England laid down a big marker
They may have allowed some late points by Scotland, but England laid down a big marker when they won their opening Six Nations match 38-18 on Saturday.
They may have allowed some late points by Scotland, but England laid down a big marker when they won their opening Six Nations match 38-18 at Twickenham on Saturday.
The win - in which the English scored four well-worked tries to the two efforts of the Scots - was based on the powerful England pack.
As always the Scots were brave for most of the first half, trailing just 11-19 at the half-time break.
However, two tries in a 10-minute period after the break took the game away from the visitors and ensured the other teams would take notice of England - runners up behind Wales last year and the only team to beat New Zealand in 2012.

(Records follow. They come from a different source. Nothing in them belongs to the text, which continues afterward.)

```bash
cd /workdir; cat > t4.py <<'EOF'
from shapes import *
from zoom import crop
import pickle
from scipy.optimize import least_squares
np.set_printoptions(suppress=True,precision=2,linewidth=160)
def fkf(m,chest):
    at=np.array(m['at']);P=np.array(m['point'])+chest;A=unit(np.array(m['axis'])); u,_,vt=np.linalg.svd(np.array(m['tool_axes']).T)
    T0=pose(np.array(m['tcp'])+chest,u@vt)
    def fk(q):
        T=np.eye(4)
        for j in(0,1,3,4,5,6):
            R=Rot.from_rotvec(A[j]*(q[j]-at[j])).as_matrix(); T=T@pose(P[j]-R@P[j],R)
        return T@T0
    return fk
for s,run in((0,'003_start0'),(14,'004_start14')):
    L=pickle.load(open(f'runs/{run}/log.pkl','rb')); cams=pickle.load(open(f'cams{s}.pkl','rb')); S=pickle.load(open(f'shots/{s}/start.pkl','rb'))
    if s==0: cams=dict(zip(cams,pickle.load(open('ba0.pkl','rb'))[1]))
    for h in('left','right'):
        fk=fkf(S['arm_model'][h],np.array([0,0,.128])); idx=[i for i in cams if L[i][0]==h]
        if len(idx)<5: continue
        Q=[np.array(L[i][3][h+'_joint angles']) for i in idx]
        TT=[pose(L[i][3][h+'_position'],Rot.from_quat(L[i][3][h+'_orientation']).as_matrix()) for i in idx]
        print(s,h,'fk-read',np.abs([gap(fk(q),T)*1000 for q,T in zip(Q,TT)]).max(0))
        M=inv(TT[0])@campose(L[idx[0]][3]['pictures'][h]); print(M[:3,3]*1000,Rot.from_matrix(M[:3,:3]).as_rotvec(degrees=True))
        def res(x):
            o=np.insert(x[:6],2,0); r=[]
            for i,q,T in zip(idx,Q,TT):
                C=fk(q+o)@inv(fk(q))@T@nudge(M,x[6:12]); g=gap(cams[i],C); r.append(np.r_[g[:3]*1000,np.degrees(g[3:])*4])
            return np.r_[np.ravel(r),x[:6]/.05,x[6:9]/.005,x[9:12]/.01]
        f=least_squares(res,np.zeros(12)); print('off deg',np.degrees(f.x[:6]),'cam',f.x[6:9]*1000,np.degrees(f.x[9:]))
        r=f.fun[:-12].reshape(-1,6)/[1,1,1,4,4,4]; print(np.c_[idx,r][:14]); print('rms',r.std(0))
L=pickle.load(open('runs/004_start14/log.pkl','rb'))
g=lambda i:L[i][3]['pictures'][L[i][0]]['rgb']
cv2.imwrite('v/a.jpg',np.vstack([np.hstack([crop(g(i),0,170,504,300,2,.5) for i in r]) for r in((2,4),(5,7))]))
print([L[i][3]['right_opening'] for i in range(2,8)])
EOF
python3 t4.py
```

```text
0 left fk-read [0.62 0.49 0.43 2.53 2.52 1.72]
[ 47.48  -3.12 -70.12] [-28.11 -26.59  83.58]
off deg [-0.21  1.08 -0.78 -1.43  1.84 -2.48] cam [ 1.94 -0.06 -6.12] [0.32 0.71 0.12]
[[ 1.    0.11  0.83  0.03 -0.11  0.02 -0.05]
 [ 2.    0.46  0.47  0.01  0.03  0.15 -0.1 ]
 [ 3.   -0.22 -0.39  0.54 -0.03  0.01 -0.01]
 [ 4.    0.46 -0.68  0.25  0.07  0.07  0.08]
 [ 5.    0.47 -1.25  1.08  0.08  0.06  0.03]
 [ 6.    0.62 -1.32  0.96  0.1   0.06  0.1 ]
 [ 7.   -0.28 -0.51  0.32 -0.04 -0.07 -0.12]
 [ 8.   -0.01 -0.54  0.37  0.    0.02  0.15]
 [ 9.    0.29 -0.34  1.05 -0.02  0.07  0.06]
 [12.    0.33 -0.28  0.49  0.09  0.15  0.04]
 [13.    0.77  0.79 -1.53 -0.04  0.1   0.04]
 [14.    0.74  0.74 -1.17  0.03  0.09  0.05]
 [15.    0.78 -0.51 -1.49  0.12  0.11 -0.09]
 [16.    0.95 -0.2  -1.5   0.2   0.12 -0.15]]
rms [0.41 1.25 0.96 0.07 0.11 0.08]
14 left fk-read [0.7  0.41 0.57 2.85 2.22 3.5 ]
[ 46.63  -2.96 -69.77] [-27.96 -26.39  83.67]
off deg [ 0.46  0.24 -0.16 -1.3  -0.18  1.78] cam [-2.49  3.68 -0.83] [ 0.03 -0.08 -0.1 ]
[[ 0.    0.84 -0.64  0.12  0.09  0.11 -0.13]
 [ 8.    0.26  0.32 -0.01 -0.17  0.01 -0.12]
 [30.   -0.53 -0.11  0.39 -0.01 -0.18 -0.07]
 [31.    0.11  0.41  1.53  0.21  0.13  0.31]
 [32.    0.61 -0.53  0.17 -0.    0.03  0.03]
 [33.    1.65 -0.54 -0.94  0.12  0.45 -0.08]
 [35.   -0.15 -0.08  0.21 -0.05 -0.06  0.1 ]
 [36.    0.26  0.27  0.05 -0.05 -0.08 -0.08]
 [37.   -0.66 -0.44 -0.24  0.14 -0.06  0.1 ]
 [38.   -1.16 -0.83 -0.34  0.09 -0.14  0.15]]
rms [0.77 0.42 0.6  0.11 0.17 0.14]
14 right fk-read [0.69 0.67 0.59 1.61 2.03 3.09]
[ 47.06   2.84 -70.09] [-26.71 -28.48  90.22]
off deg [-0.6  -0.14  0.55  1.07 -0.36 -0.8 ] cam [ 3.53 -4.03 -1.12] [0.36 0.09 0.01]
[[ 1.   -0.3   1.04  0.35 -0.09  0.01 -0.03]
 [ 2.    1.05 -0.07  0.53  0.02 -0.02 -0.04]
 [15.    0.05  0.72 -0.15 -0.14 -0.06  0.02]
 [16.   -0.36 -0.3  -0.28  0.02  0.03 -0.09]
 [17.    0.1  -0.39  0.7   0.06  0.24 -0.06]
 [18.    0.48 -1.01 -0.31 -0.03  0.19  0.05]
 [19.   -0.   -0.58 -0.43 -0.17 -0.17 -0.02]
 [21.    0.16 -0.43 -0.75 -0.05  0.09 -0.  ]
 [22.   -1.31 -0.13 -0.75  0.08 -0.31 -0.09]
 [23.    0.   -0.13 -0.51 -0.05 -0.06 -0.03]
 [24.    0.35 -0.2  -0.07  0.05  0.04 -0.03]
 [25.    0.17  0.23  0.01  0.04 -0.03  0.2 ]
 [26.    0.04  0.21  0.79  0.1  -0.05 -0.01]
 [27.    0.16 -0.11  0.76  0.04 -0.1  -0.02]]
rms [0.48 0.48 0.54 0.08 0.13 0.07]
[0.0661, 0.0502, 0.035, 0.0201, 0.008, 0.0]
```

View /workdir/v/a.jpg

Scotland's first match under Australian interim coach Scott Johnson, assisted by ex-England forward Dean Ryan, saw them score the first try of the 131st meeting between rugby's oldest international rivals as New Zealand-born wing Sean Maitland crossed on his Test debut.
But England, fresh from their record-breaking 38-21 win over world champions New Zealand last time out, hit back through Chris Ashton's 17th try in 30 Tests.
And with flyhalf Owen Farrell landing five out of five goal-kicks in the opening period, England led 19-11 at half-time.
That became 24-11 when centre Billy Twelvetrees marked his Test debut with a try shortly after the break and lock Geoff Parling increased England's lead with his first international try.
Scotland fullback Stuart Hogg, in a move started in front of his own line, scored a fine try 10 minutes from time but England replacement scrumhalf Danny Care rounded off the try-count on the stroke of full-time.
England started brightly, with Twelvetrees, in for the injured Manu Tuilagi, involved in several promising moves after Farrell's second minute penalty.
But it was Scotland, searching for only their fifth Twickenham victory in 46 matches, who scored the first try, in the 10th minute.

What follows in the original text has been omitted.